Пока мы беседовали, солдаты ушли далеко вперед и нам пришлось пуститься бегом, чтобы не потерять их из виду. Вообще-то, следить за ними было легко, красные мундиры хорошо выделялись на фоне дороги и окружающей зелени. Однако нам никак не удавалось к ним приблизиться — ни как будто тоже убыстряли шаг. Так мы гнались за ними довольно долго, но ни разу не встретили офицеров или других солдат. На маневры это было не похоже, и постепенно мы пришли к выводу, что только зря тратим время. Ничего интересного здесь пока не предвиделось.
Подходя к развалинам старой часовни в двух милях от Лимчерча, мы потеряли солдат из виду и в растерянности остановились на маленьком мосту через ручей.
— Вот это номер! — сказал Дикки, оглядываясь по сторонам.
Красные мундиры как будто провалились сквозь землю.
— Ловко они нас обставили! — сказал Ноэль. — Пожалуй, я напишу об этом поэму. Она будет называться «Исчезновение Красных Мундиров или Неуловимые Солдаты».
— Заткнись ты, горе-писака! — оборвал его Освальд, чей зоркий глаз уловил какое-то движение среди развалин часовни.
Кроме него, никто этого не заметил. Вероятно, вас удивляет то, что я не сделал специального акцента на столь важном предмете, как редкостная острота зрения и великолепная реакция Освальда, но все это лишь потому, что упомянутый Освальд — это я сам, а по натуре своей я человек очень скромный.
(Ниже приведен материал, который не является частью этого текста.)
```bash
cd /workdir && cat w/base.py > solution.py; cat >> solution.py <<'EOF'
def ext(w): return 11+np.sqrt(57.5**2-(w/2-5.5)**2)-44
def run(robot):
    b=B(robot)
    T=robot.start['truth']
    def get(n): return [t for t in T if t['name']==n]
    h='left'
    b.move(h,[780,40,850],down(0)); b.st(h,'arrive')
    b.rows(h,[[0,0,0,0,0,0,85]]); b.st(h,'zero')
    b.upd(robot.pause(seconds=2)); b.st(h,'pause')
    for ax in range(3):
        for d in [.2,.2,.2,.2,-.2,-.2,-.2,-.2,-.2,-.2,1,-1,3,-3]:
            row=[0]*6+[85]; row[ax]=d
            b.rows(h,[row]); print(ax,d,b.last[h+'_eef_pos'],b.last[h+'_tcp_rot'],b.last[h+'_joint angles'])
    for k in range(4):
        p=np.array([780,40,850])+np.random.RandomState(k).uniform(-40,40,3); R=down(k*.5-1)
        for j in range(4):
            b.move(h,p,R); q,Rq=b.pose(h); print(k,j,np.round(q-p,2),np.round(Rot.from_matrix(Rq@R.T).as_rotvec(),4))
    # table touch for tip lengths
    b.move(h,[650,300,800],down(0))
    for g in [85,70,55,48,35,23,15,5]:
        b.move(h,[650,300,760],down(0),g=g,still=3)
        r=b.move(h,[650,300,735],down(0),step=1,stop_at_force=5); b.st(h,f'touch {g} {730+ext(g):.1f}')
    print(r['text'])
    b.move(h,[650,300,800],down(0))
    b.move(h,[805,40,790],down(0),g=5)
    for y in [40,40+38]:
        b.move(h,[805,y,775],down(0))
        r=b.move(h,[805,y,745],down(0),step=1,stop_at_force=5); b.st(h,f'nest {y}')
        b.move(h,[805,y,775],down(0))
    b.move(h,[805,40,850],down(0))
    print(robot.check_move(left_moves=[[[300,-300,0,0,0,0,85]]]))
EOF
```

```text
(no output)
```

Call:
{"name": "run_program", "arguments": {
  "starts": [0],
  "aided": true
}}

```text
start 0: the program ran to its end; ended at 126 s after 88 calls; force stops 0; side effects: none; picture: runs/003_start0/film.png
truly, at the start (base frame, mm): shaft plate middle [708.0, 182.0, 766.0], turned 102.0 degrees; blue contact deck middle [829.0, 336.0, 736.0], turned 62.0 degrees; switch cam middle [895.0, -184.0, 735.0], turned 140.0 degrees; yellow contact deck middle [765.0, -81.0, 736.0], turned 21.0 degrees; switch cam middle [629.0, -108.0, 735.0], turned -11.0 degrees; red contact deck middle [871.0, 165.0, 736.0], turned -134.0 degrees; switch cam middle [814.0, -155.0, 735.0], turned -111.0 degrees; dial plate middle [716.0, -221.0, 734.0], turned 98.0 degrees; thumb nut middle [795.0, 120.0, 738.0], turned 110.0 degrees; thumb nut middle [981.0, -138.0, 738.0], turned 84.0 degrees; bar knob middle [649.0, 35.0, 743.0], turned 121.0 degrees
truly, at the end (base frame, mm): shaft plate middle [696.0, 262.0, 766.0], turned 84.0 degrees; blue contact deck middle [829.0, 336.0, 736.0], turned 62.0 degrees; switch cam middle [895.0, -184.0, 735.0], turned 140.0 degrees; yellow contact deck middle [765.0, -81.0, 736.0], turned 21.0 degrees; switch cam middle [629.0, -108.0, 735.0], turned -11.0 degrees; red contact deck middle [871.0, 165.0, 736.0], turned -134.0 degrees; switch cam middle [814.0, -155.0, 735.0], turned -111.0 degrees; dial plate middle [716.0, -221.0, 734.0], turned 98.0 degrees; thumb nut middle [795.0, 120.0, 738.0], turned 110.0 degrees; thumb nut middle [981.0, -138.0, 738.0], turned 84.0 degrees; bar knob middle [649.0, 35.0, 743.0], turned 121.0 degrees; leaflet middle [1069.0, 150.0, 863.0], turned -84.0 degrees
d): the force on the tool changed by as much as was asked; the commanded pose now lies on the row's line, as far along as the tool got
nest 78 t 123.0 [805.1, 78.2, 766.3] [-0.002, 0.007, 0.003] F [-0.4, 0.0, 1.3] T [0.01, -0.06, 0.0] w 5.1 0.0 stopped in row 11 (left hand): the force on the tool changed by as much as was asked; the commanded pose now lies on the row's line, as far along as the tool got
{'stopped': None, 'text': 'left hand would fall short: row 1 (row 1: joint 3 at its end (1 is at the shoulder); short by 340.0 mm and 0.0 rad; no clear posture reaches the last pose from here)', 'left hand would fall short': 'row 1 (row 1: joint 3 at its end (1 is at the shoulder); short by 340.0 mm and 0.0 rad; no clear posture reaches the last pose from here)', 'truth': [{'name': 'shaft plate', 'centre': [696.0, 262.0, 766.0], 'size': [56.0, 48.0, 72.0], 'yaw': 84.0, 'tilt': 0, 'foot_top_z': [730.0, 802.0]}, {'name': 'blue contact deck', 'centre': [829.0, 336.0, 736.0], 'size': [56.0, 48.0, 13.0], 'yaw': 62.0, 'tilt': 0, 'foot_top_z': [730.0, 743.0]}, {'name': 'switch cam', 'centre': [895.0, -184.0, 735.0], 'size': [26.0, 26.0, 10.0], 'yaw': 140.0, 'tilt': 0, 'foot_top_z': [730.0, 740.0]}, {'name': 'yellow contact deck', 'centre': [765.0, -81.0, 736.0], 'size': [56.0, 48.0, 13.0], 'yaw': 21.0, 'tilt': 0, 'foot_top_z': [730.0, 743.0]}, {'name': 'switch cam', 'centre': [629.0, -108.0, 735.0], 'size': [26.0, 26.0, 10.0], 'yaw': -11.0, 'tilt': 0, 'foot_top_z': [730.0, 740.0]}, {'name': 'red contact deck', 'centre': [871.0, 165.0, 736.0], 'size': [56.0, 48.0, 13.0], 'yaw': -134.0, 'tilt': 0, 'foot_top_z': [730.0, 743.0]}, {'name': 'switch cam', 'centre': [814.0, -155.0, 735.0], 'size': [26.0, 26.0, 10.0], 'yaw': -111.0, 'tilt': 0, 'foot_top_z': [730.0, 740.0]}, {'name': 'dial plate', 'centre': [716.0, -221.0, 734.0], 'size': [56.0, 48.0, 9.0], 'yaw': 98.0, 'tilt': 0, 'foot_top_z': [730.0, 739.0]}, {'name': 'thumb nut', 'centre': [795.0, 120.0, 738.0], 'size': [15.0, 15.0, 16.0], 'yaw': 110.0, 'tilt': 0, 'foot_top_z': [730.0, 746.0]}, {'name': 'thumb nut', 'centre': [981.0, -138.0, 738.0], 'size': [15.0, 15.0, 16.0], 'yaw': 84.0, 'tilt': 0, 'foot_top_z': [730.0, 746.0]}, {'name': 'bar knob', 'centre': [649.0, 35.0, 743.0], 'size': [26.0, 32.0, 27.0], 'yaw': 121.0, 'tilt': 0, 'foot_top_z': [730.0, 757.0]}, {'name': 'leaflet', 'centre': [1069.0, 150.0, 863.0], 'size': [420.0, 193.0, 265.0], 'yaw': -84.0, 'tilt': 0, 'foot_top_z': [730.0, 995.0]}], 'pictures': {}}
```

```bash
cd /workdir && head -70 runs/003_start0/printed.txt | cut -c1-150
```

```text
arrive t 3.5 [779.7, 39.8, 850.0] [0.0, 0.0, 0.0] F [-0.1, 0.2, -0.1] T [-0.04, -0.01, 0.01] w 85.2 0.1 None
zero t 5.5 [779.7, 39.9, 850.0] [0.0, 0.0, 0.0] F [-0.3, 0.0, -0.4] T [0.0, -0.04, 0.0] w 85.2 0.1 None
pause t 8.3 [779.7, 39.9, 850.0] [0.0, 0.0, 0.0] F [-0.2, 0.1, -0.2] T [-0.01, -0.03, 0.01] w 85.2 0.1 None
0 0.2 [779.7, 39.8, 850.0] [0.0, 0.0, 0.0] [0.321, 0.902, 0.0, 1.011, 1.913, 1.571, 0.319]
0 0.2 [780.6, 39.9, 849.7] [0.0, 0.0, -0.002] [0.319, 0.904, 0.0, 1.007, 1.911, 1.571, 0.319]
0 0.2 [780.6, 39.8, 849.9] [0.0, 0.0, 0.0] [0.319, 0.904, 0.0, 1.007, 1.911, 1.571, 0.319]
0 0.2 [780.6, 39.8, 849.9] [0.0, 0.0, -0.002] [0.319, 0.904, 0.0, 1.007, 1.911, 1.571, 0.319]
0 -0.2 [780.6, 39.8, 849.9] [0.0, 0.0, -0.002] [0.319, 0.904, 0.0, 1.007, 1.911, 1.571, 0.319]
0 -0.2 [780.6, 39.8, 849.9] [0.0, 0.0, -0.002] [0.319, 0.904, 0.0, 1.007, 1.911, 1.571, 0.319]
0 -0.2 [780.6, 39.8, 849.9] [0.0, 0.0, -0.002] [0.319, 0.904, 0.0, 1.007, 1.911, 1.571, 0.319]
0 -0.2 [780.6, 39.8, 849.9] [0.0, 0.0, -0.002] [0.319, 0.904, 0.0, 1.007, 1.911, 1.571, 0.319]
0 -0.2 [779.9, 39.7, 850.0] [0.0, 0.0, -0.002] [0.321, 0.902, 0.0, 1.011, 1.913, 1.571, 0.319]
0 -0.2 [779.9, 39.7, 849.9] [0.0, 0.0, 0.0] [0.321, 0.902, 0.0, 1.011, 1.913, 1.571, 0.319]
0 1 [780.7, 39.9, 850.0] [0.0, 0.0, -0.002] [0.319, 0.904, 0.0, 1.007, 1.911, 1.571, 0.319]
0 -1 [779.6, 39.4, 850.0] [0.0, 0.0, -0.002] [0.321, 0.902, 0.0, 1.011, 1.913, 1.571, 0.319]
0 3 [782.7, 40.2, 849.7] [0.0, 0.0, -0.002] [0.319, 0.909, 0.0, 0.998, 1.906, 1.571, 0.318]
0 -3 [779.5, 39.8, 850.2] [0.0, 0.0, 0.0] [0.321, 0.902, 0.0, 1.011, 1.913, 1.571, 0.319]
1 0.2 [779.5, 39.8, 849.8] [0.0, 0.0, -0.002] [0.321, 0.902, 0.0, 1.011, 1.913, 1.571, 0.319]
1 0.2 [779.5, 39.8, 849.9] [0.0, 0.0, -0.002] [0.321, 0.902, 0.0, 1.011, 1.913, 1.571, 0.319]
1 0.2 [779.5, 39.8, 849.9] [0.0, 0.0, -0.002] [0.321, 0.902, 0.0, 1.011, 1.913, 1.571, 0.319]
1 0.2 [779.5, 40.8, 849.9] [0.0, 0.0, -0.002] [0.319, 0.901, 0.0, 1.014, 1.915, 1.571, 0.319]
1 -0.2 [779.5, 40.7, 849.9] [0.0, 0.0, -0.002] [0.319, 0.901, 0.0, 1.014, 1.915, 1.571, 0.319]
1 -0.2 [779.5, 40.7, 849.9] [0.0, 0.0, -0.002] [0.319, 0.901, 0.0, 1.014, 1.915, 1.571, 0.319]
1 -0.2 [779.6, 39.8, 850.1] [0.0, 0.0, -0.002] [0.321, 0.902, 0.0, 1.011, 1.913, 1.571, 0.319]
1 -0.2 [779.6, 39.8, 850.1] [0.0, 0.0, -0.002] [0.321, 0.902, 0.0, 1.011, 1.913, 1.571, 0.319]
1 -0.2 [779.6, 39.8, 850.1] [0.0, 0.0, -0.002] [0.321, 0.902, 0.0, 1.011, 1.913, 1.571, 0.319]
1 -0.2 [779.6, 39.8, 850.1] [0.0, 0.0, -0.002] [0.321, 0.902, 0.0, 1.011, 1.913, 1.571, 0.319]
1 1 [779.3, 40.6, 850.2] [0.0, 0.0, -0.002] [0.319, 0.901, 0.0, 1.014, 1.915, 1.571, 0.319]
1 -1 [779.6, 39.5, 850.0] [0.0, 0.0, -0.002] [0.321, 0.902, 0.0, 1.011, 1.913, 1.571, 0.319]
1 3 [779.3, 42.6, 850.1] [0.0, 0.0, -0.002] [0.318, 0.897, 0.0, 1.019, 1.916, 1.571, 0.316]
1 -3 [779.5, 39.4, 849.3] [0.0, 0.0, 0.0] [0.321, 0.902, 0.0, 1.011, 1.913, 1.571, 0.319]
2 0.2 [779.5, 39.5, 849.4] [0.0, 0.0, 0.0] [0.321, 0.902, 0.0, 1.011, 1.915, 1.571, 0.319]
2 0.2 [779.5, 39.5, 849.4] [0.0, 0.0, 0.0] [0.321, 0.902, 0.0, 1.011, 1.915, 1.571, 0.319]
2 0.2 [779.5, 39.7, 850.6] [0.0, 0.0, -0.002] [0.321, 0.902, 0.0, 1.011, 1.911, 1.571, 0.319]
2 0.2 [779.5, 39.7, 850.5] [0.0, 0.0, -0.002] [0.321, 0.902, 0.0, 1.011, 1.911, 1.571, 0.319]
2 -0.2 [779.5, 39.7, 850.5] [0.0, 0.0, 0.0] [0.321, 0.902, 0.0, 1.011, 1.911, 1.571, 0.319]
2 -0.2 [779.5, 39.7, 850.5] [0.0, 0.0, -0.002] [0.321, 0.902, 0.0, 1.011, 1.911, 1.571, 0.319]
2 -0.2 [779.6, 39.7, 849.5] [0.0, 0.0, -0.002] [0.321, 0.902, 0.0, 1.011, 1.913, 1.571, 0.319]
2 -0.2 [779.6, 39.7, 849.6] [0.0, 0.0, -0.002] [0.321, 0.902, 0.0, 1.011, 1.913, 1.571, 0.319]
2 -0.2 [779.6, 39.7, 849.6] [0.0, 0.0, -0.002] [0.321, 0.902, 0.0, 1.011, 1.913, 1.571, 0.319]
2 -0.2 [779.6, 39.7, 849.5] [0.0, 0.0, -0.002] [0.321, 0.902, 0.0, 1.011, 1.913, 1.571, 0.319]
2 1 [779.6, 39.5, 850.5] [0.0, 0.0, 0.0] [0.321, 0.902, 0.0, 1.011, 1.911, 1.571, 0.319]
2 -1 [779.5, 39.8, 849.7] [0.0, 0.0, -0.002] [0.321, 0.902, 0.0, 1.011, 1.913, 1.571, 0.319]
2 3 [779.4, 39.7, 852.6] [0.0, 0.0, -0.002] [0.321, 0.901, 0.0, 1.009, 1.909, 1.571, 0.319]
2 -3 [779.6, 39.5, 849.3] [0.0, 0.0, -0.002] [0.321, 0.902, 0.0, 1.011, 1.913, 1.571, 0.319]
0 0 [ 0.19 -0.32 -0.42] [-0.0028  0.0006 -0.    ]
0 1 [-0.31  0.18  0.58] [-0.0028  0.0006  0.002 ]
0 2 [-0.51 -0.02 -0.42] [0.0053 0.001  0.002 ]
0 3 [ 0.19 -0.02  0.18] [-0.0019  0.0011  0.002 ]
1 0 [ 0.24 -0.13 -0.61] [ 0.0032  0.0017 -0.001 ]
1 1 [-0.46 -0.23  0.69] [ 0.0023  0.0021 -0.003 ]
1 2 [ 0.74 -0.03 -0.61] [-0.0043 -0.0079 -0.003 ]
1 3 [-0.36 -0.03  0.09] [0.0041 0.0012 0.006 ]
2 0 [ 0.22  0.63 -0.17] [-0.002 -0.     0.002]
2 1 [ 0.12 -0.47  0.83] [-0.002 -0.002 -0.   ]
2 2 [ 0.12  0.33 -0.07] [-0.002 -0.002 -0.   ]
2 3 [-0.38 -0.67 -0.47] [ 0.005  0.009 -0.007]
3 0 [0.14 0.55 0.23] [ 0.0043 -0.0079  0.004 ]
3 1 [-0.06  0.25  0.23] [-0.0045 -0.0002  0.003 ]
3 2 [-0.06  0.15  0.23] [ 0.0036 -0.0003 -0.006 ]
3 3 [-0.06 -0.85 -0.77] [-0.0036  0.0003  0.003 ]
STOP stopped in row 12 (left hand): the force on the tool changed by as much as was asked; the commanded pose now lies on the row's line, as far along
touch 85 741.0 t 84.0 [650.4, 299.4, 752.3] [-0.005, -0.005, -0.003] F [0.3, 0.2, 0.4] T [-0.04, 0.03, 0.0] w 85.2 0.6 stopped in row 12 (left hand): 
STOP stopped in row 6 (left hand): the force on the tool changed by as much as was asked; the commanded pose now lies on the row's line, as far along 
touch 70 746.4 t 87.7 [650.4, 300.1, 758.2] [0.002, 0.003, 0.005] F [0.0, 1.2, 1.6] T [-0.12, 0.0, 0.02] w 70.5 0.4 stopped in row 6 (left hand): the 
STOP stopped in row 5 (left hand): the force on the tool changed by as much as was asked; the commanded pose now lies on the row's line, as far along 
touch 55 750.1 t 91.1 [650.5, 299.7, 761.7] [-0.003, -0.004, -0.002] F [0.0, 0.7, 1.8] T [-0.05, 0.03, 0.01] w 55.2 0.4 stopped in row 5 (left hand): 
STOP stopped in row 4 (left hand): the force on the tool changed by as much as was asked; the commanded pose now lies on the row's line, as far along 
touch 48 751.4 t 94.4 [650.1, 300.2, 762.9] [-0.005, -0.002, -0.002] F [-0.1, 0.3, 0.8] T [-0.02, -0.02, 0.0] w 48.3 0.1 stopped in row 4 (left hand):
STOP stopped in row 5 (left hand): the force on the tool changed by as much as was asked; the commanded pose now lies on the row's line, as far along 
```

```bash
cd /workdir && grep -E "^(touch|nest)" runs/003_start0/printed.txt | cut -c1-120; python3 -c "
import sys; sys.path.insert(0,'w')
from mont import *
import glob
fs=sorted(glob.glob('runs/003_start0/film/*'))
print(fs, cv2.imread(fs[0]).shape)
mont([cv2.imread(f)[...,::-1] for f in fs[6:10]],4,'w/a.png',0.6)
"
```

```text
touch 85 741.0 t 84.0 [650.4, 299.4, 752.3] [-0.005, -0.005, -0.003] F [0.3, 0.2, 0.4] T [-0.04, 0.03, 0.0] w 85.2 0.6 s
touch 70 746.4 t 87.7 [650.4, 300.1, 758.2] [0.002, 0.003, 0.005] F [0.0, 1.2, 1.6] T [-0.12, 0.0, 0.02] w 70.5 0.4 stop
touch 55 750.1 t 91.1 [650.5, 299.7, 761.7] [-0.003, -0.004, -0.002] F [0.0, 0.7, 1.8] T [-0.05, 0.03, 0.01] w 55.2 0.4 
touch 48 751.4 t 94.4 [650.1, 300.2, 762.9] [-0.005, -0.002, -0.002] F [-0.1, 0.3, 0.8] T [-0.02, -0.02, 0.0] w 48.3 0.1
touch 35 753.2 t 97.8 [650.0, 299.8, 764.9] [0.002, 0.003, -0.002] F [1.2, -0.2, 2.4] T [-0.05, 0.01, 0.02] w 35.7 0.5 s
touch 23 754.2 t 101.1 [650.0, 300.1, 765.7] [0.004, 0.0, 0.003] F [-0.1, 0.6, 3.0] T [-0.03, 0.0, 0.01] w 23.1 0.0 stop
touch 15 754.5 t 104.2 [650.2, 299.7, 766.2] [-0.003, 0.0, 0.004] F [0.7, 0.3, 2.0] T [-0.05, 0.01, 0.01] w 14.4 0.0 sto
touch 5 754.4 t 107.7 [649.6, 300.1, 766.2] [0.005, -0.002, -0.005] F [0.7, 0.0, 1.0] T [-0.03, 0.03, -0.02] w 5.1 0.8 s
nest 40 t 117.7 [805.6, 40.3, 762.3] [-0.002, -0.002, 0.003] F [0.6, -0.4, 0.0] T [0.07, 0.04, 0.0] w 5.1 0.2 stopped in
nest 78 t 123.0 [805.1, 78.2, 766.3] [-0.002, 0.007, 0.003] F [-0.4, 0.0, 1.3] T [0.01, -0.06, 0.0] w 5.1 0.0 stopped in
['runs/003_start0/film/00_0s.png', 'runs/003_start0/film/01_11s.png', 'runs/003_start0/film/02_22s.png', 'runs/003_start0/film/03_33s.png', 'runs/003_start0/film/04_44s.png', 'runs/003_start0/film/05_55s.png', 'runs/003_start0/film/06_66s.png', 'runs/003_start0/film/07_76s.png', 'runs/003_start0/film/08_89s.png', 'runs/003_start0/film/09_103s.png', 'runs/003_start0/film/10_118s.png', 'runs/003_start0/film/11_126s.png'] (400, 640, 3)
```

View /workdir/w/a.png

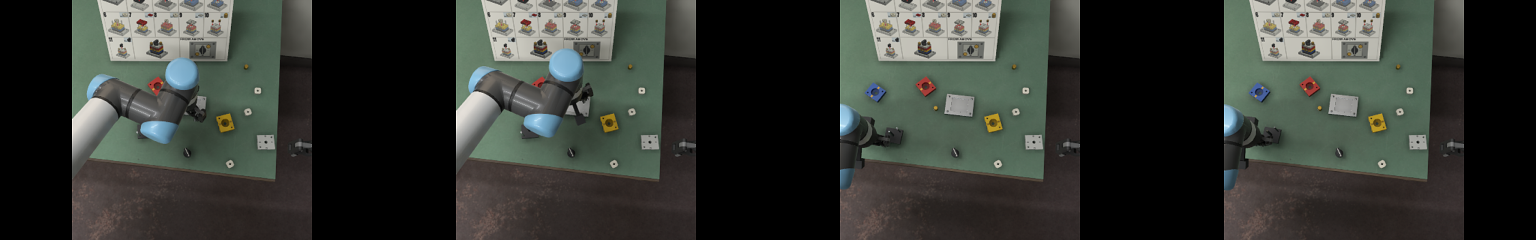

Во всяком случае, я стараюсь быть таковым, ибо скромность, как известно, является необходимой принадлежностью джентльмена.
— Они засели в развалинах: — сказал Освальд. — Наверное, они решили устроить привал и выкурить трубочку, укрывшись за камнями от ветра.
— Все это кажется мне подозрительным, — заметил Ноэль. — Я не удивлюсь, если узнаю, что они ищут в часовне старинный клад с золотыми монетами. Не мешало бы это проверить.
— Нет, — сказал Освальд, который был не только очень скромным, но еще и чрезвычайно толковым и рассудительным мальчиком, — не стоит нам туда соваться. Заметив нас, они сразу же прекратят выкапывать клад, если они и вправду занимаются поисками сокровищ. Лучше мы подождем, когда они оттуда выйдут, а потом залезем в часовню и посмотрим, не осталось ли где следов раскопок.
Итак, мы остались стоять на мосту, выжидая, что будет дальше.
Прошло совсем немного времени и к нам верхом на велосипеде подкатил угрюмого вида мужчина в коричневом костюме.
— Эй, парнишка! — обратился он к Освальду. — Ты случайно не видел здесь парочку «томми»?
Освальд терпеть не мог, когда его называли «парнишкой», тем более когда к нему так обращались люди вроде этого мрачного типа на велосипеде; однако он быстро смекнул, что здесь все-таки происходят какие-то полевые учения, а ему вовсе не хотелось создавать помехи деятельности британской армии, тем более что — насколько он мог судить по разговорам взрослых — этой армии и без того чинят помехи все кому только не лень, начиная с самих британских министров. Поэтому он сказал:
— Да, я их видел. Они спрятались тем, в развалинах.
— Надо же! — воскликнул мужчина. — И, вероятно, в мундирах? А, ну конечно же, иначе как бы ты догадался, что это солдаты. У этих придурков не хватило мозгов даже на такую простую вещь!